The measured solubilities for the different samples are presented in table 9.

	TABLE 9
	Reference material	Material of the invention
Solubility assay at 24 h
Sample	1	2	3	1	2	3
mass of the sample	2.14	2.09	2.21	2.03	2.13	2.20
mass of solubilized	0.216	0.209	0.229	0.203	0.195	0.198
components
solubility (% w/w)	0.101	0.100	0.104	0.100	0.092	0.090
Mean value	10.2%	9.4%
Solubility assay at 7 days
Sample	1	2		1	2
mass of the sample	1.66	1.75		1.71	1.56
mass of solubilized	0.300	0.270		0.200	0.208
components
solubility (% w/w)	0.180	0.154		0.117	0.133
Mean value	16.7%	12.5%

After 24 h, the solubilization of the hardened material according to the invention was already reduced compared with the corresponding material without pozzolanic material. The effect of silica fume on the limitation of the solubilization was even more significant after 7 days.

Claims

1-13. (canceled)

14. A dental composition comprising: from 15% to 98% in weight of the total weight of the composition of calcium silicate;from 0.5% to 80% in weight of the total weight of the composition of calcium carbonate;from 0.5% to 20% in weight of the total weight of the composition of at least one pozzolanic material;optionally from 2% to 35% in weight of the total weight of the composition of a radiopacifier; andoptionally one or more additive selected from setting accelerators, pigments, water reducing agents, texturing agents, pH stabilizing agents, surfactants, and fillers.

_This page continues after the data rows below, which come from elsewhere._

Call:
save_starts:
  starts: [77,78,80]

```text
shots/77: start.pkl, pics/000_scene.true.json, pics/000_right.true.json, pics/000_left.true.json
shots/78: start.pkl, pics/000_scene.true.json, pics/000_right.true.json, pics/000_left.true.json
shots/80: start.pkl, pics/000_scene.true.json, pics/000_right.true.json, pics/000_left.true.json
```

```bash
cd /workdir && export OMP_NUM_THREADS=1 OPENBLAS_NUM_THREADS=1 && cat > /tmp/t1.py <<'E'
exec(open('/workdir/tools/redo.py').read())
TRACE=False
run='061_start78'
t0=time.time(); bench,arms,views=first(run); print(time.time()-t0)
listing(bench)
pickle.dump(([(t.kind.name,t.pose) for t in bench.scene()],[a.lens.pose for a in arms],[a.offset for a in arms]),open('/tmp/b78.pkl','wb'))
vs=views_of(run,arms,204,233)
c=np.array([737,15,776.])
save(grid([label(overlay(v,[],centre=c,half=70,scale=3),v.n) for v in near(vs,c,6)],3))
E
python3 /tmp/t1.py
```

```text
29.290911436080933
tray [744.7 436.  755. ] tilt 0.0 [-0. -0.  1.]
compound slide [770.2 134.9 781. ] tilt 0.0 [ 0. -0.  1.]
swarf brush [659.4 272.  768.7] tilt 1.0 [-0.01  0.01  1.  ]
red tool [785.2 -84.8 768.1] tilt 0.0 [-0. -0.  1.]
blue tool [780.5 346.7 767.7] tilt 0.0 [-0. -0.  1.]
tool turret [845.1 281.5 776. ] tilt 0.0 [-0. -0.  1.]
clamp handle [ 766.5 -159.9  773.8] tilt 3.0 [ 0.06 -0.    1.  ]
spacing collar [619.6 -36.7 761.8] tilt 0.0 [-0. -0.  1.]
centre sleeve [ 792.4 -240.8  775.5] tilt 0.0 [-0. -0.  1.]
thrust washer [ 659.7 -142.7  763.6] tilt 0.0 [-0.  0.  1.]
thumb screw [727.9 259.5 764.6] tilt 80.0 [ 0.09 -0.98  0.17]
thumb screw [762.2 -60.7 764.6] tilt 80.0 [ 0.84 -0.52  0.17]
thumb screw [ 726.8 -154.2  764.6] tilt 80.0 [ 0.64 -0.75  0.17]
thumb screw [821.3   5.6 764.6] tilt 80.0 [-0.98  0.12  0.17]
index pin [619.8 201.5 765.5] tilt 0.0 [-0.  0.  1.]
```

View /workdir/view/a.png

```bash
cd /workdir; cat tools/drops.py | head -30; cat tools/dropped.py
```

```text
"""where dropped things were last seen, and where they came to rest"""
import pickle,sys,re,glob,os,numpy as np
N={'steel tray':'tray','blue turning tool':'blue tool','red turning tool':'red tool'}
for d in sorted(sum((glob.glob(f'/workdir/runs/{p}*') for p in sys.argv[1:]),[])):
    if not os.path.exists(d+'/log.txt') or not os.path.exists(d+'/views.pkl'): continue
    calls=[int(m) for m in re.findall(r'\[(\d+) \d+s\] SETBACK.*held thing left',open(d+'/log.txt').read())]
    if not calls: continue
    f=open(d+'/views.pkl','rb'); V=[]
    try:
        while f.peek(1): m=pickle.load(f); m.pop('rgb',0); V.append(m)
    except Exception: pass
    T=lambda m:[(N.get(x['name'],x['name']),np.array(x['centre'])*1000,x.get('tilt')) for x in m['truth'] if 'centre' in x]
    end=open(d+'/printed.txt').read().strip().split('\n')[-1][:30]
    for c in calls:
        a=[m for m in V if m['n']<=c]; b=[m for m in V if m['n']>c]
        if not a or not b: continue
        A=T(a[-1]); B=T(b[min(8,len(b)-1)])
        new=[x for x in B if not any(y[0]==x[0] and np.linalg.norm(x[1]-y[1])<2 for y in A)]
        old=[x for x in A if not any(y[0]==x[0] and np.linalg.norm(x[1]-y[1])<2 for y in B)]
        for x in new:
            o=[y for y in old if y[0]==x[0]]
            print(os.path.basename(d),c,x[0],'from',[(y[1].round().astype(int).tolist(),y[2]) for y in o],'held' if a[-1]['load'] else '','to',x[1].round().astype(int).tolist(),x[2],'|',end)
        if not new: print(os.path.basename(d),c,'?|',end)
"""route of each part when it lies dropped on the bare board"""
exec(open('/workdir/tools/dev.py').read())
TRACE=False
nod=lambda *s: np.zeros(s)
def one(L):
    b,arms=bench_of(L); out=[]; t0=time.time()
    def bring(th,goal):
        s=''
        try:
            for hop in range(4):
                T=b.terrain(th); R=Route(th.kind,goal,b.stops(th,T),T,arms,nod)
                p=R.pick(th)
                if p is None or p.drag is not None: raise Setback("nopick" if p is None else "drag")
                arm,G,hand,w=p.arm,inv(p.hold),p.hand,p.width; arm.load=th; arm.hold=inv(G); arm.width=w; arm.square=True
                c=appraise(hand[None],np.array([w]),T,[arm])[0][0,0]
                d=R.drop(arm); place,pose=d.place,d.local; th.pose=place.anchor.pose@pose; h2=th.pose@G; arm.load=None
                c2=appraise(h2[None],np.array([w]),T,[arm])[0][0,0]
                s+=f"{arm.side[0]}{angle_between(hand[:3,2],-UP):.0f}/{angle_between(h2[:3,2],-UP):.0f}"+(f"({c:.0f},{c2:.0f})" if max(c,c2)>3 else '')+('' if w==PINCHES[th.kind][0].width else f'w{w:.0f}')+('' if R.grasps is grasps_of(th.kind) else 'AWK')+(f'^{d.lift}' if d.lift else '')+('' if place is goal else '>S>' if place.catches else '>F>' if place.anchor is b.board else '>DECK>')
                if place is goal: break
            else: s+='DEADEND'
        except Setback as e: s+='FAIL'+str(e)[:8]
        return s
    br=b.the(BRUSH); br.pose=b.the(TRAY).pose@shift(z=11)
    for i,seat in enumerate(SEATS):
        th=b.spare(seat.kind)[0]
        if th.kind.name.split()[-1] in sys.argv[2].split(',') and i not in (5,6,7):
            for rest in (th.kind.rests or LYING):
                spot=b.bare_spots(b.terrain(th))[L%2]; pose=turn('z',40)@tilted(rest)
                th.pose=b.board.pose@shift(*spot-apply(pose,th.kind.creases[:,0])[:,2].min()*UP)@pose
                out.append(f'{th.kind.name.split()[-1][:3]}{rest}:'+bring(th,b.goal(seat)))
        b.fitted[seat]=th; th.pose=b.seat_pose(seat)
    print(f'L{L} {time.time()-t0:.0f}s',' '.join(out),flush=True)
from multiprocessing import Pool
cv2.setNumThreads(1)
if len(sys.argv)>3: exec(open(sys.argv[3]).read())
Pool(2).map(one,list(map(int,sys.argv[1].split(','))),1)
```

15. The dental composition according to claim 14, wherein the at least one pozzolanic material comprises silica fume.

16. The dental composition according to claim 14, wherein the particles of the at least one pozzolanic material have a d90 granulometry from 5 μm to 100 μm, from 8 μm to 60 μm, from 15 μm to 35 μm or from 15 inn to 25 μm.

17. The dental composition according to claim 14, wherein the calcium silicate is pure tricalcium silicate.

18. The dental composition according to claim 14, wherein the calcium silicate is a mixture of tricalcium silicate and dicalcium silicate, said mixture being such that it contains no more than 10% by weight of dicalcium silicate with respect to the total weight of the calcium silicates present in the composition.

19. The dental composition according to claim 14, wherein the calcium silicate is the calcium silicate of a Portland cement or of a mineral trioxide aggregate (MTA).

20. The dental composition according to claim 14, further comprising a setting accelerator.

21. The dental composition according to claim 14, further comprising a radiopacifier.

22. The dental composition according to claim 14, further comprising at least one pigment.

23. The dental composition according to claim 14, further comprising at least one texturing agent.

24. A kit for producing a hardened dental material, said kit comprising: a first container containing a powder phase comprising the dental composition according to claim 14; anda second container containing a liquid aqueous phase;wherein the weight ratio of the powder phase present in the kit to the liquid aqueous phase present in the kit ranges from 2 to 5.

25. A medical device comprising the kit according to claim 24.

26. A dental composition according to claim 14, or a kit comprising the detail composition, for use in the treatment of the crown of a tooth and/or the root of a tooth, wherein the kit comprises a first container containing a powder phase comprising the dental composition, and a second container containing a liquid aqueous phase, wherein the weight ratio of the powder phase present in the kit to the liquid aqueous phase present in the kit ranges from 2 to 5.

27. The dental composition according to claim 14, wherein the amount of calcium carbonate ranges from 0.5% to 20% in weight of the total weight of the composition.

28. The dental composition according to claim 14, wherein the amount of calcium carbonate is 4% in weight of the total weight of the composition.

29. The dental composition according to claim 14, wherein the amount of at least one pozzolanic material is 10% in weight of the total weight of the composition.